Виноватые и правые | страница 79



Совершенно противоположную картину представляют во время набора деревни: они делаются юдолью плача и рыдания. Хотя теперь, даже в самых глухих захолустьях, крестьяне знают, что солдату житье стало не хуже, чем в крестьянстве, а иногда даже лучше; но все-таки большинство страшится набора, так как, не говоря о семейных и других привязанностях, лишение работника и сопряженные с проводинами его расходы очень часто расстраивают хозяйства, а иногда имеют возмущающие сердце последствия.

Вот один случай из моей следственной практики.

Только что начался набор в г. В…, как в одно январское утро явился ко мне полицейский с пакетом, а при пакете — мужик. Последний был человек довольно пожилой, маленького роста. Простодушное и доброе лицо его было полно живой и глубокой скорби.

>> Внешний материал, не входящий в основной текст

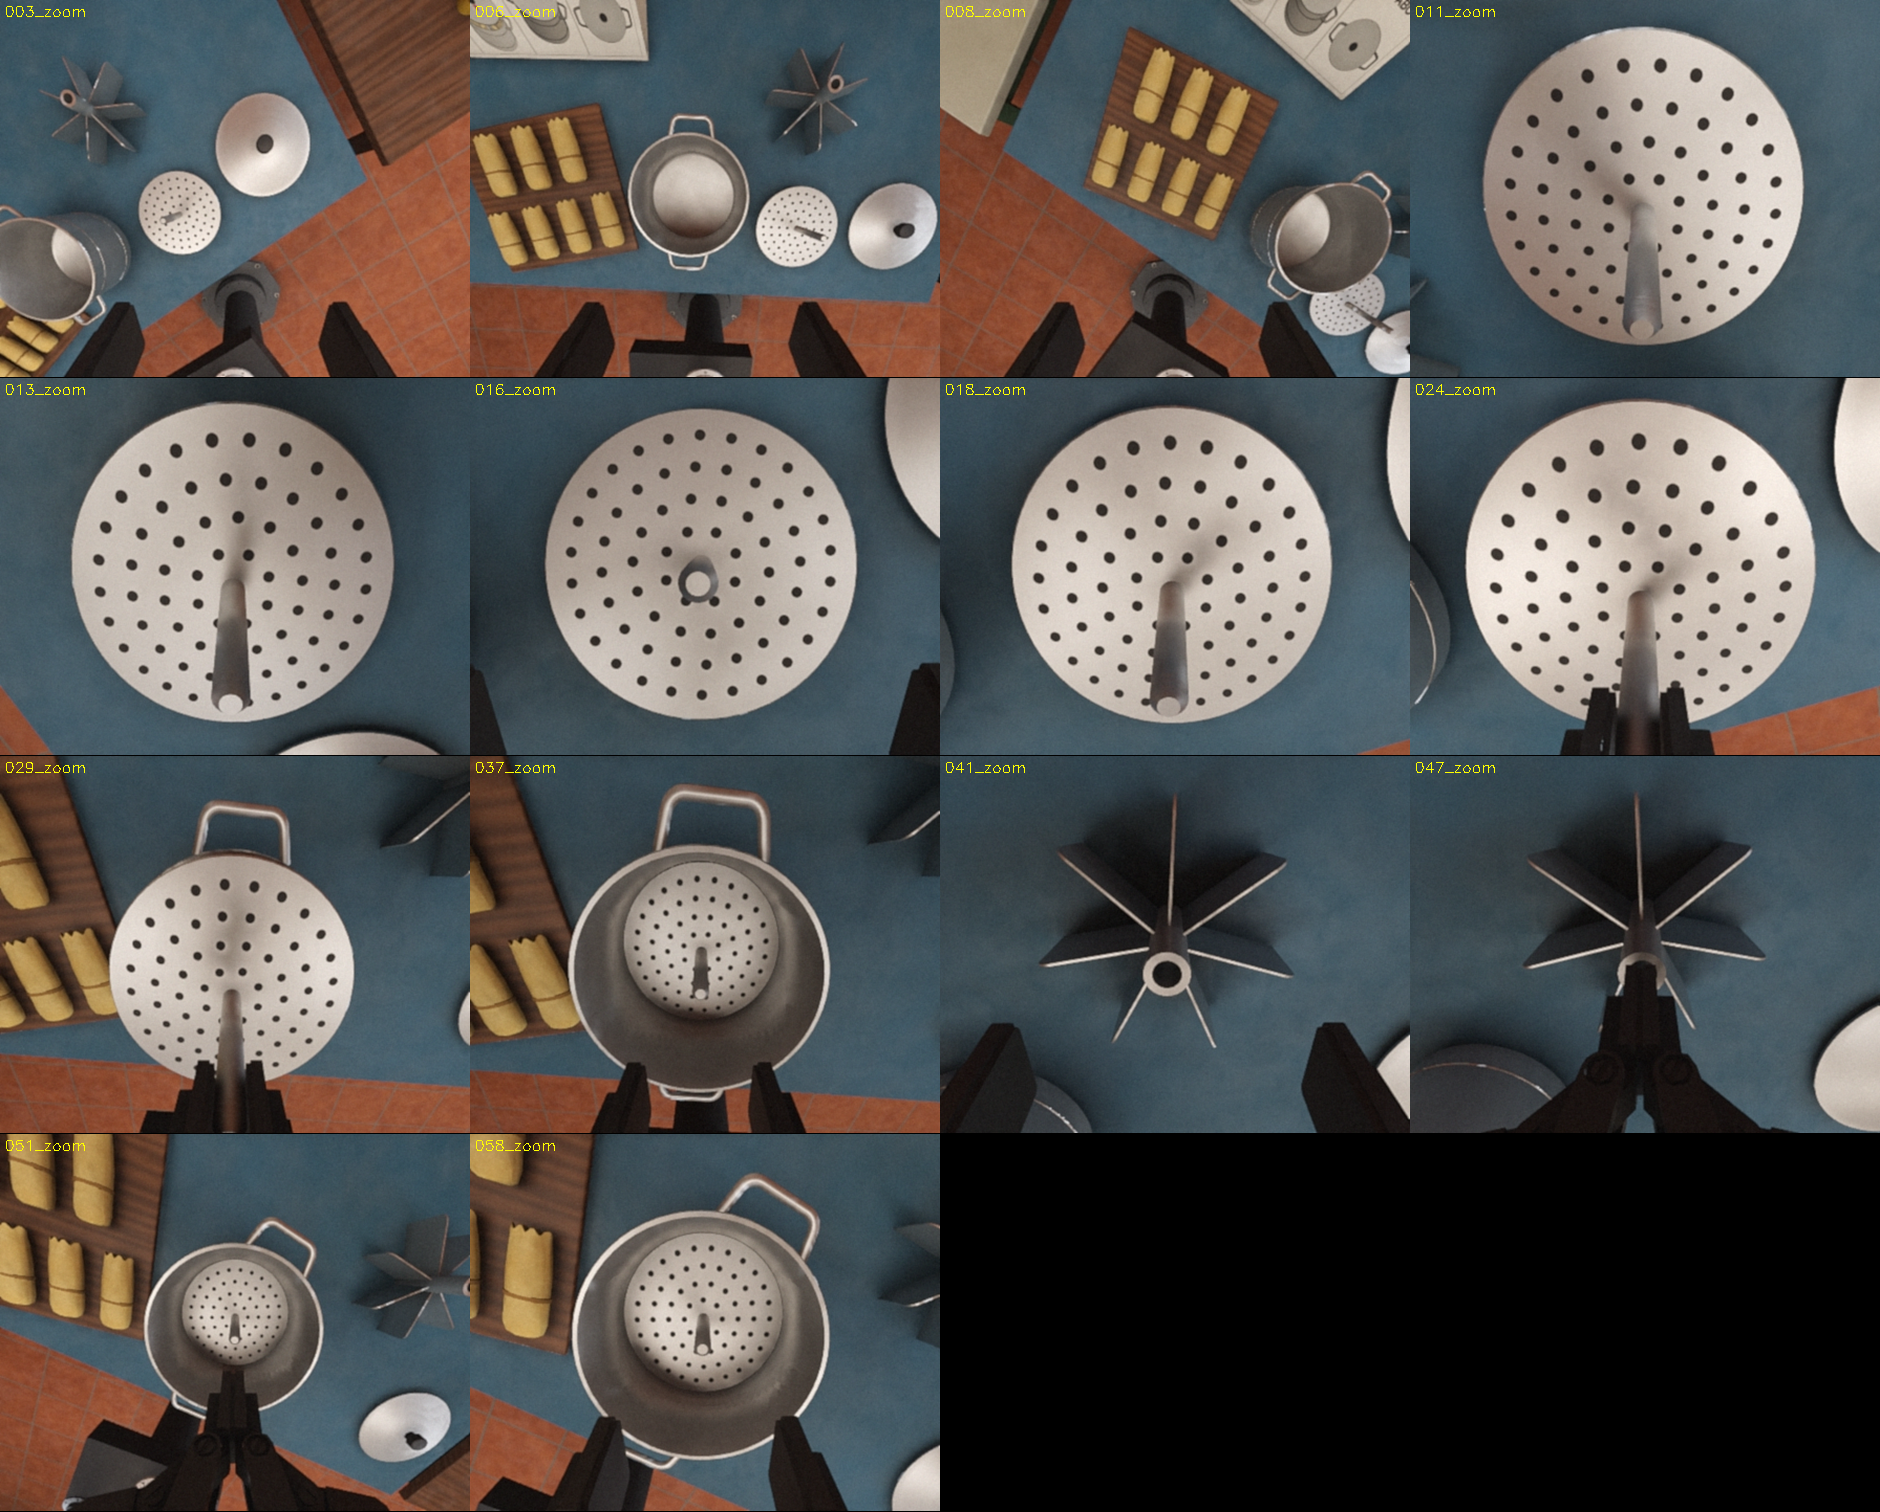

Я пробежал заключавшееся в пакете полицейское дознание, содержания которого теперь передавать не буду, так как оно войдет в подробности настоящего рассказа, и отпустил полицейского.

Мы остались с мужиком одни.

— Как тебя зовут? — спросил я его.

— Меня-то?

— Да.

— А Миканом зовут, в. б.

— А по отчеству?

— А по отчеству — Иванович.

— Ну, а фамилия?

— Фамиль-та? — А Тархановых.

— Какого ты правления?

— А нашего правления, в. б.

— Да как оно пишется?

— А ноне Гавшенское стало.

После некоторых других формальных вопросов, я прочитал Тарханову полицейское дознание и спросил его:

— Так ли тут написано, как дело было?

— Дородно выписано, в. в.: все, как есть, выписано!

— Не хочешь ли прибавить чего?

— Нет: почто пустое врать!

— А все-таки подумай: может быть, что-нибудь и еще припомнишь.

Мужик подумал.

— А вот что, в. б., — сказал он после нескольких минут раздумья. — Меня этот солдат, который к тебе привел, дорогой-то надоумливал: «Смотри ты, говорит, голова, денег ему не давай, а так поконайся; так он, быват, и вдосталь разыщет твою потеряху: ноне, говорит, у нас большие-то начальники, опричь наезжего лекаря, не берут». А я своим-то умом думаю: не врет ли солдат? Быват, большие люди, — так только помалу не берут, а как поболе-то сунешь, так как не взять? Кто себе ворог? Как бы ты, в. б., мне парня-то выстарал[57], так я бы тебе все двадцать три рубля посулил… вот что! Потому — парень-от он у меня смиреный!

— Нет, вот что, Тарханов: парня твоего я выстарывать не буду, — это не мое дело, — а постараюсь разыскать твою потеряху.

— Так хоть потеряху-то разыщи, в. б! Мне ты одно сделай: либо парня оставь, либо, коли не хошь, так деньги мне возвороти: половина моя, а половина твоя, вот что!.. А боле мне парня-то жаль, потому — смиреный… и работник! Мне бы ведь что? Ноне, сказывают, солдатам житье стало лучше, чем во крестьянстве. До того хуже каторги было, а ноне — солдаты выходят, так сказывают — не хуже поселенья… Дородно бы так, буде не врут! Да парень-от он у меня золотой работник! Что я без него?